Previous studies have demonstrated that different Ras isoforms exhibited quantitative and qualitative differences in their ability to activate particular downstream effector signalling [15, 40]. To discern the underlying signalling responsible for the different roles of KRas and HRas in mediating the pro-bone metastasis of MAZ overexpression in PCa, the effects of KRas and HRas on the expression levels of p-Erk, p-AKT and activated RalA were further investigated by constructing KRas or HRas expressing PCa cell lines by ectopically overexpressing KRas or HRas in PC-3 cells and endogenously knocking down KRas or HRas by retrovirus infection in PC-3 and VCaP cell lines (Additional file 5: Figure S5A-C). Western blot analysis revealed that the upregulation or silencing of KRas simultaneously increased or reduced the expression levels of p-Erk, p-AKT and activated RalA in PCa cells (Fig. 6a). However, the upregulation or silencing of HRas enhanced or inhibited the expression levels of p-Erk and p-AKT but had no influence on activated RalA (Fig. 6b). Moreover, KRas, but not HRas, had a significant effect on the invasion and migration abilities of PCa cells. (Additional file 5: Figure S5A-G). Our aforementioned results demonstrated that MAZ transcriptionally activated KRas and HRas, where only silencing KRas can rescue the pro-bone metastasis effects of MAZ overexpression in PCa (Figs. 4 and 5). Thus, these findings suggest that RalGEFs signalling may be a potential effector signalling contributing to the different roles of KRas and HRas in mediating the pro-bone metastasis of MAZ overexpression in PCa. To verify this hypothesis, three inhibitors of the activity of the three major effector pathways downstream of Ras (ERK, AKT, and RalGEFs pathway), including RBC8 for RalGEFs [41], FR180204 for ERK [42], BMK120 [43] for PI3K and API2 for AKT [44], were applied to MAZ-overexpressing PC-3 cells. Predictably, only RBC8 effectively attenuated the stimulatory effects of MAZ overexpression on the invasion and migration ability of PC-3 cells (Fig. 6c). Importantly, RBC8 dramatically repressed the bone metastasis ability in MAZ-overexpressing cells (Fig. 6d-j). Collectively, our results indicate that MAZ promotes bone metastasis of PCa via KRas/RalGEFs signalling.
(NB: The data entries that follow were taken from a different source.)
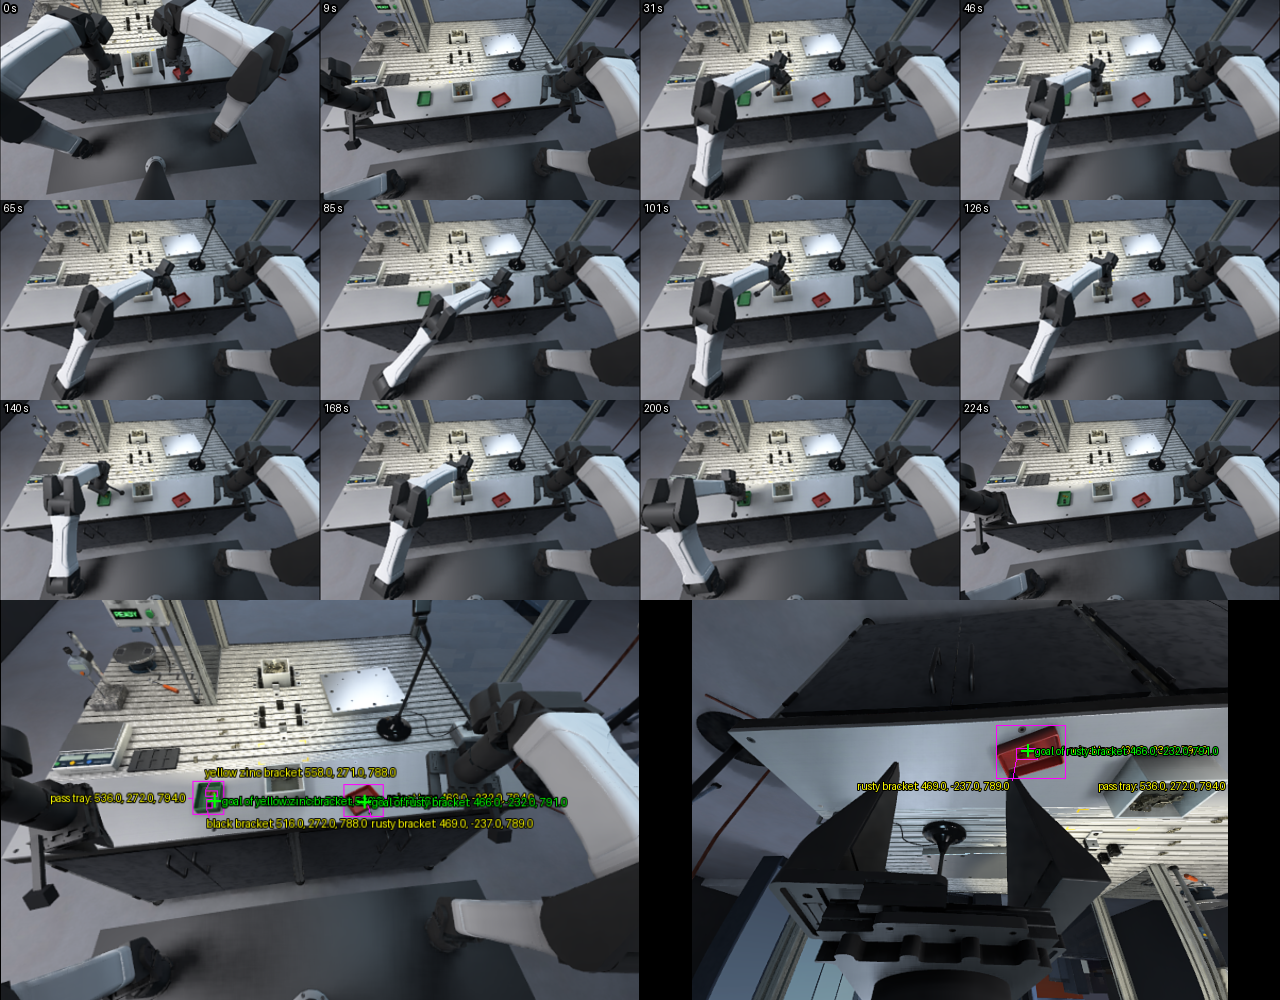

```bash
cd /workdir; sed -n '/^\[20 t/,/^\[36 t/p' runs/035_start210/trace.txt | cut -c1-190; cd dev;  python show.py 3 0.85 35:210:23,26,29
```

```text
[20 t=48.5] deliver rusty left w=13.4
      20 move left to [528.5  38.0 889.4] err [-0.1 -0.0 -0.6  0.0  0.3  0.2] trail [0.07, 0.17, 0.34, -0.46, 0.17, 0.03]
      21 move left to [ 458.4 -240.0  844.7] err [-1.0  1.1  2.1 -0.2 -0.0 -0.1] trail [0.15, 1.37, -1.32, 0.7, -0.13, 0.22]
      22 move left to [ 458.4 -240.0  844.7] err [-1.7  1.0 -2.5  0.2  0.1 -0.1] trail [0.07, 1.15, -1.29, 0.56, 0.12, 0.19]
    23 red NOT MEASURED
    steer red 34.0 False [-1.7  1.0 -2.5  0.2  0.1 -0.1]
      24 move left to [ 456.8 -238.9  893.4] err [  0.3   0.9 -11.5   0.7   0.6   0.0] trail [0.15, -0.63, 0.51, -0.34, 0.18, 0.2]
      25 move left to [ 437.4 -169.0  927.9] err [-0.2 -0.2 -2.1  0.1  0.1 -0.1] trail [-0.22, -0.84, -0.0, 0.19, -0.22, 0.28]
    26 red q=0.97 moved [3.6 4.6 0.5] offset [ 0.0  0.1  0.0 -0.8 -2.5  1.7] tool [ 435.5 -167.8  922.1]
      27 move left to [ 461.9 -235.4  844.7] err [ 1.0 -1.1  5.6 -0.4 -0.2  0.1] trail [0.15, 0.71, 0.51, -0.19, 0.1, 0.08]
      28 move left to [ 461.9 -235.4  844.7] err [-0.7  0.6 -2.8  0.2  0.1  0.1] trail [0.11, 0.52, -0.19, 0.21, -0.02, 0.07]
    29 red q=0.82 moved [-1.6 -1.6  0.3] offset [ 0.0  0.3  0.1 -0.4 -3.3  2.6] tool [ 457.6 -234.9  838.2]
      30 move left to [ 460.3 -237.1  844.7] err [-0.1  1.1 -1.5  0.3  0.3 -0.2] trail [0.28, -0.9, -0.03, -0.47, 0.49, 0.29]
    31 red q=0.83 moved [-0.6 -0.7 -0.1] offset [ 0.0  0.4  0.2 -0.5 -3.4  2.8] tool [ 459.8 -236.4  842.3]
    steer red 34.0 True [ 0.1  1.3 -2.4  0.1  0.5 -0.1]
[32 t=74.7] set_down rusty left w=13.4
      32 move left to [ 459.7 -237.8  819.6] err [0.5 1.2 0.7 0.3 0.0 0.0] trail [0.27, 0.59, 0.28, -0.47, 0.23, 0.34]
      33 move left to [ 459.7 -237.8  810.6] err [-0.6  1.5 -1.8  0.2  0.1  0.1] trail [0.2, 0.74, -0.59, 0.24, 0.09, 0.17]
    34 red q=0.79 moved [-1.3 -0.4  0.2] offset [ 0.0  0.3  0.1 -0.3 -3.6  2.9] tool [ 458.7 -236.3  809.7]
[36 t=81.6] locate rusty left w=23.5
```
To investigate the clinical significance of MAZ-induced KRas and HRas, IHC staining was performed in the PCa tissues. As shown in Fig. 7a-c, MAZ expression in PCa tissues with bone metastasis was elevated compared with that in PCa tissues without bone metastasis and further increased in metastatic bone tissues; consistently, the expression of HRas and KRas exhibited the same pattern. Since activated RAL cannot be observed by IHC, it is not presented here. Meanwhile, the protein expression levels of MAZ, KRas and activated RalA were examined in PCa tissues and metastatic bone tissues by western blotting. As shown in Fig. 7d, MAZ expression was elevated in PCa tissues with bone metastasis (T4–6) compared with expression in PCa tissues without bone metastasis and was further increased in metastatic bone tissues (T7–9); consistently, protein expression of KRas and activated RalA exhibited the same pattern (Fig. 7d). Taken together, our results indicate that overexpression of MAZ activates KRas and RalGEFS, resulting in the bone metastasis of PCa (Fig. 7e).